To Pearl’s relief, neither of the Landers took this attitude.

“Communication through and attack via dreams are both well known in the Lands Born from Smoke and Sacrifice,” Righteous Dream said. “Is it not the same here?”

“I suppose it isn’t,” Pearl said. “Or at least not so common that we take such occurrences as matter-of-factly.”

One great advantage of Pearl’s confession was that, with the help and considerable skills of Righteous Drum and Honey Dream at their disposal, the auguries went much faster. They continued to use the Orphans’ methods. Peculiar as they were, it was easier to teach Righteous Drum and Honey Dream something of the Orphans’ symbolism than it would have been to re-educate the rest of them. The materials were at hand, and, as Righteous Drum said when he understood the form, very efficient.

“Easier on the turtles, too,” Honey Dream said with a glint of humor in her eyes.

Pearl recalled how turtle shells had been among the items used for divination by the ancient Chinese. Apparently this practice had passed to the Lands as well.

Methodically, they set about clearing various of the Orphans from complicity. They started with Shen Kung, the Dragon, because they might need his considerable knowledge and ability.

Nissa had offered to have herself checked, and only smiled when Pearl admitted she’d already done the necessary auguries.

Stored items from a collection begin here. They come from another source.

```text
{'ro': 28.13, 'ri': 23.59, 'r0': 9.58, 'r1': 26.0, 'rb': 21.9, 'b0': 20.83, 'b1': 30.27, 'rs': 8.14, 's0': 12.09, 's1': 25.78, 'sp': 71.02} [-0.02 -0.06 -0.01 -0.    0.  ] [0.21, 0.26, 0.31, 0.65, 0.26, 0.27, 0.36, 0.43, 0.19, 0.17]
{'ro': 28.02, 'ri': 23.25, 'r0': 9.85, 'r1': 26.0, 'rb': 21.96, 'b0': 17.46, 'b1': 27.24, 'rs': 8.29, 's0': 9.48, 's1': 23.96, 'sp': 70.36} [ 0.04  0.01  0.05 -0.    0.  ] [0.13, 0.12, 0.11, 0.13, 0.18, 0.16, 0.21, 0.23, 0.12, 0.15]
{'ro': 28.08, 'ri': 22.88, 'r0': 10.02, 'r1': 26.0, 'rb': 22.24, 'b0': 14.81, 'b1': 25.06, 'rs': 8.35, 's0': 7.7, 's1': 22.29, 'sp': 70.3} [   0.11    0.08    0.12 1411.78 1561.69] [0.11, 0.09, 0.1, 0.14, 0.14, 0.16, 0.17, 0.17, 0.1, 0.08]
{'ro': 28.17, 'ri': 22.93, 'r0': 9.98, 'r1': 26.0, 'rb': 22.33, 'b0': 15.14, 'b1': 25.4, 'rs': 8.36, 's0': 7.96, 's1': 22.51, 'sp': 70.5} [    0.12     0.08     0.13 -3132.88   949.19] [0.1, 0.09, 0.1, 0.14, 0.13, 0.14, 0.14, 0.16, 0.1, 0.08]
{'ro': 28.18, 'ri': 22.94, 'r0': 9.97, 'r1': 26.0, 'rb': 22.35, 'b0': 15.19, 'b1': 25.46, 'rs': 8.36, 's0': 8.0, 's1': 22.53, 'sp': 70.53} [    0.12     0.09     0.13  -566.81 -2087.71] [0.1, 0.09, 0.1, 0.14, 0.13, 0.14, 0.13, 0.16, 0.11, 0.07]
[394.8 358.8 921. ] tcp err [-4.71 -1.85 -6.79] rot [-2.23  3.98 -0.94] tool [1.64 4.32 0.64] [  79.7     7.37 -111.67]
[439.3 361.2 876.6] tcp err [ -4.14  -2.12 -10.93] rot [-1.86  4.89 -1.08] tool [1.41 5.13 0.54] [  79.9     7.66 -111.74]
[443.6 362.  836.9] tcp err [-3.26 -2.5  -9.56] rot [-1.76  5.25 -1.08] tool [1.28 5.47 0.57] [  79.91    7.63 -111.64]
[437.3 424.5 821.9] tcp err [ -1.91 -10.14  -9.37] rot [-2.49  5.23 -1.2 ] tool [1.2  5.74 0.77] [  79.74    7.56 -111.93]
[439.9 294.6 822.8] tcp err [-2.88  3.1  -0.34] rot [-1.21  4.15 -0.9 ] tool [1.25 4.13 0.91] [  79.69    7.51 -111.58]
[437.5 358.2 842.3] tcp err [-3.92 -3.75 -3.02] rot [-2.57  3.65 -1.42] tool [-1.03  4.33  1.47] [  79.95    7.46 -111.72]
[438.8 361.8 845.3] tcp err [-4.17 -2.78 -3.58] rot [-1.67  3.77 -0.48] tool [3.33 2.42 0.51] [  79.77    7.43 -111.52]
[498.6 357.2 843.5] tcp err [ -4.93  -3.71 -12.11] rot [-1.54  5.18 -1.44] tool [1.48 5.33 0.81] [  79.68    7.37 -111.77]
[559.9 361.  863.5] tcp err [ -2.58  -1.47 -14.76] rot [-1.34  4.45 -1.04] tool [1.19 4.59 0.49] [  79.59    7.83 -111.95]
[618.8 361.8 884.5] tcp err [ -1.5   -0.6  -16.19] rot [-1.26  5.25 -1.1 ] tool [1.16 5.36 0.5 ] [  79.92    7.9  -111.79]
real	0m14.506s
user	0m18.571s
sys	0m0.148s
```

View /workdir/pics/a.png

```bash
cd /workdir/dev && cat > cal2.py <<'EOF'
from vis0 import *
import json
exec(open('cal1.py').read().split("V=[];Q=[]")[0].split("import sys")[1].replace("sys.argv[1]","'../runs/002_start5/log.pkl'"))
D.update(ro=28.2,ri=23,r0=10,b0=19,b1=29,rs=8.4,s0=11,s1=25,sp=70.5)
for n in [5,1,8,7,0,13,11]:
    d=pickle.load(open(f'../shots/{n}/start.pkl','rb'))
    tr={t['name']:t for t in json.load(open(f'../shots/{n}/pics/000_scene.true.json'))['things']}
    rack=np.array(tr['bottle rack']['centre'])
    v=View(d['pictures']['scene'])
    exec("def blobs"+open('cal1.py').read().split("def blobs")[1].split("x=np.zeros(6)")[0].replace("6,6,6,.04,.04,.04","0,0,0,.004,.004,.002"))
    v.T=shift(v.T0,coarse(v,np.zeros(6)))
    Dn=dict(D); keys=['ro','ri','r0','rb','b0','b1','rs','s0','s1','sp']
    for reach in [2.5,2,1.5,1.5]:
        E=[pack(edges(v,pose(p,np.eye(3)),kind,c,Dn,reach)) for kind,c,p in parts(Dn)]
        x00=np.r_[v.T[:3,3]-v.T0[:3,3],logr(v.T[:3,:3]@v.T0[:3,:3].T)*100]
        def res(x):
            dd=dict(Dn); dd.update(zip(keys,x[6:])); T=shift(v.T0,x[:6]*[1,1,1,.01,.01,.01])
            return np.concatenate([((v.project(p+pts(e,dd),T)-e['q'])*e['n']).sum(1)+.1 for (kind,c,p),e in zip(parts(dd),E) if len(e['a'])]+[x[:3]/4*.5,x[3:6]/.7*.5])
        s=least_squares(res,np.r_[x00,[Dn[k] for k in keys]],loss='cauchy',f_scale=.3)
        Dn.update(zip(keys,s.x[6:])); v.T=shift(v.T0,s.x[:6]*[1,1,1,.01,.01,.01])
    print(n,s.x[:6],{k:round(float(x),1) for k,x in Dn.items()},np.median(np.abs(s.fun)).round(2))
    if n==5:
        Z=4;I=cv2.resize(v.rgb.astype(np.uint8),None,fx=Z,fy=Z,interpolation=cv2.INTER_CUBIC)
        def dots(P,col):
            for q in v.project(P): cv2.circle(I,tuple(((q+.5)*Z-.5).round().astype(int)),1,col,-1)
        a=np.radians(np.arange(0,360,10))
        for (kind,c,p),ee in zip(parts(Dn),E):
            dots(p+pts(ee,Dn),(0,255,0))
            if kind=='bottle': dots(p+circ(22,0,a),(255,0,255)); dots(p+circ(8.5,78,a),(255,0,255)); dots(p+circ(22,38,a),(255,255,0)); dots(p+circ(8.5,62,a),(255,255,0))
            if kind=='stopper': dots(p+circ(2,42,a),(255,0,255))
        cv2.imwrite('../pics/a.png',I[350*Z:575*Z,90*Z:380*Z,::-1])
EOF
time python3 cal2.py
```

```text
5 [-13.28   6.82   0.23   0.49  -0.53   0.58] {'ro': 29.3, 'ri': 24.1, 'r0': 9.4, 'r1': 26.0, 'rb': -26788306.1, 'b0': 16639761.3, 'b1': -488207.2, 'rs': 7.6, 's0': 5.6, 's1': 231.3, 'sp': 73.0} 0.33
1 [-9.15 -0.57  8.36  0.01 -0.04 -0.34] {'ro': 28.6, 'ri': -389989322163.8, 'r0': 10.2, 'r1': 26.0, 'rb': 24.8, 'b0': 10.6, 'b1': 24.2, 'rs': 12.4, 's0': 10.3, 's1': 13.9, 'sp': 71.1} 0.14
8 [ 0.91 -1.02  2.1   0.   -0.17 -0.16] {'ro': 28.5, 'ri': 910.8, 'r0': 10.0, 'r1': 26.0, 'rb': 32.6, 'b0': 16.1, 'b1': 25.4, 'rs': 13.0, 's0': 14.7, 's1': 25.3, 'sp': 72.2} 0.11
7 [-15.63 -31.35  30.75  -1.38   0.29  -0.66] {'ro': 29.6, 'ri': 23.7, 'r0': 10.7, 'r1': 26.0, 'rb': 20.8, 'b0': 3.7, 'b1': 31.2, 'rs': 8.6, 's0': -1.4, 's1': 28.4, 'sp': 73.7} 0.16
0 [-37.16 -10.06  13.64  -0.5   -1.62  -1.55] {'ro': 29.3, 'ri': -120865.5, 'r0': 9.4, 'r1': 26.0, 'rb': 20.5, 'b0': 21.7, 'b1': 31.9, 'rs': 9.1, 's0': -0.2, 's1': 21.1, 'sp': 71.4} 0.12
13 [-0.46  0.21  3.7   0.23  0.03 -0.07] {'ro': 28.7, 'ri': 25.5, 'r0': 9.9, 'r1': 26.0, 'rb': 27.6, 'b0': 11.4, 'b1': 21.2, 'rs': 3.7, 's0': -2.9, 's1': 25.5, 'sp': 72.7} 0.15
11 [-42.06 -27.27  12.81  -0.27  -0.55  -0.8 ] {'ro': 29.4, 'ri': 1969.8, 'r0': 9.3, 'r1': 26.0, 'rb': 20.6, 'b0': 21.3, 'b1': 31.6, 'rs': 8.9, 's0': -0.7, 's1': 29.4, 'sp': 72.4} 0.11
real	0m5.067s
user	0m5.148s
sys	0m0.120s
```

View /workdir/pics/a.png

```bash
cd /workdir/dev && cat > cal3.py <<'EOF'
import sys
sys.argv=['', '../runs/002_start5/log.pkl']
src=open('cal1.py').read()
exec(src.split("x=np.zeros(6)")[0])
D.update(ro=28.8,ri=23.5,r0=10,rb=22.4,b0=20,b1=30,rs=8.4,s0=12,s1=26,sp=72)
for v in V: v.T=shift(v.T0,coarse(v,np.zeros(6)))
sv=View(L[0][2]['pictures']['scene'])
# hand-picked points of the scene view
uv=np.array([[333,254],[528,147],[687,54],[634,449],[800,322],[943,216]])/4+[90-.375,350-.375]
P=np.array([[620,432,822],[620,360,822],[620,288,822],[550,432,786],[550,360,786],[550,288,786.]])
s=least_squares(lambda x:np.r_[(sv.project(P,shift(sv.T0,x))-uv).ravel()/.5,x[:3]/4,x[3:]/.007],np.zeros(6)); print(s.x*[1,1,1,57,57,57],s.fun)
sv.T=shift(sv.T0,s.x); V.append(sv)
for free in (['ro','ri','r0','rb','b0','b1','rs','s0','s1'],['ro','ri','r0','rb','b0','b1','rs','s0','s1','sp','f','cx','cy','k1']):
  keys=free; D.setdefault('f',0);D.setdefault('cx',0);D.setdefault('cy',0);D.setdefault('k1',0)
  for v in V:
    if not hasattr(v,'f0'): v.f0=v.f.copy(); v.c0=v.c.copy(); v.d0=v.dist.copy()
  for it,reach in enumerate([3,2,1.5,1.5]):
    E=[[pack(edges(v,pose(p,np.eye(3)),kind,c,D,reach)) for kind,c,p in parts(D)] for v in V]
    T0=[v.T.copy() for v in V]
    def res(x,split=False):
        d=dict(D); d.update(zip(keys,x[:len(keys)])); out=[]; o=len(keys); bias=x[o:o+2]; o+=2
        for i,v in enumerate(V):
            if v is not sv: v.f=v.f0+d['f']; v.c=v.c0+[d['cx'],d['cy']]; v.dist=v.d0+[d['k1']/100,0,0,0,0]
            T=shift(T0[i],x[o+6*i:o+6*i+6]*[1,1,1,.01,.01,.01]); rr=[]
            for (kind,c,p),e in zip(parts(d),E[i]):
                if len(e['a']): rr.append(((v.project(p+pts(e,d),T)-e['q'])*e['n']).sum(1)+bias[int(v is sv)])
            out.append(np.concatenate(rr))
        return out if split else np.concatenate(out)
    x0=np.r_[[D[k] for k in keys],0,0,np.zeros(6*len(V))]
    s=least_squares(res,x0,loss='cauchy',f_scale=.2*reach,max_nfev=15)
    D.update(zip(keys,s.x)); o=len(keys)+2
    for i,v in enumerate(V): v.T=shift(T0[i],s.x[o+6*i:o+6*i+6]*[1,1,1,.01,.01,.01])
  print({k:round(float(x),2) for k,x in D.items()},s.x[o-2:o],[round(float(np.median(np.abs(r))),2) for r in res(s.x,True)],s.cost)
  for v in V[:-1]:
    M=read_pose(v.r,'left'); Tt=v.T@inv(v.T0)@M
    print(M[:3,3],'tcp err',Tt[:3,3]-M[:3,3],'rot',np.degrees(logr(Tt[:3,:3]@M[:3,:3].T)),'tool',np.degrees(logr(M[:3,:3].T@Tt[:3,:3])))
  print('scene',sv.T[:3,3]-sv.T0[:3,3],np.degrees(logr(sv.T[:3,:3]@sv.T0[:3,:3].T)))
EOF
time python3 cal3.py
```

“That’s okay, Pearl,” Nissa said. “I double-checked you, too.”

Once Pearl would have been shocked by this, but by now she’d learned that despite her warm and maternal outer affect, Nissa was quite in de pen dent and decisive. Doubtless Nissa had decided that Pearl could not be trusted to be suitably critical of herself.

They had cleared Shen and were working on Deborah when Honey Dream articulated what Pearl knew they all must have been thinking.

“Desperate Lee is long past due for his report. Shouldn’t we be checking on him and the others?”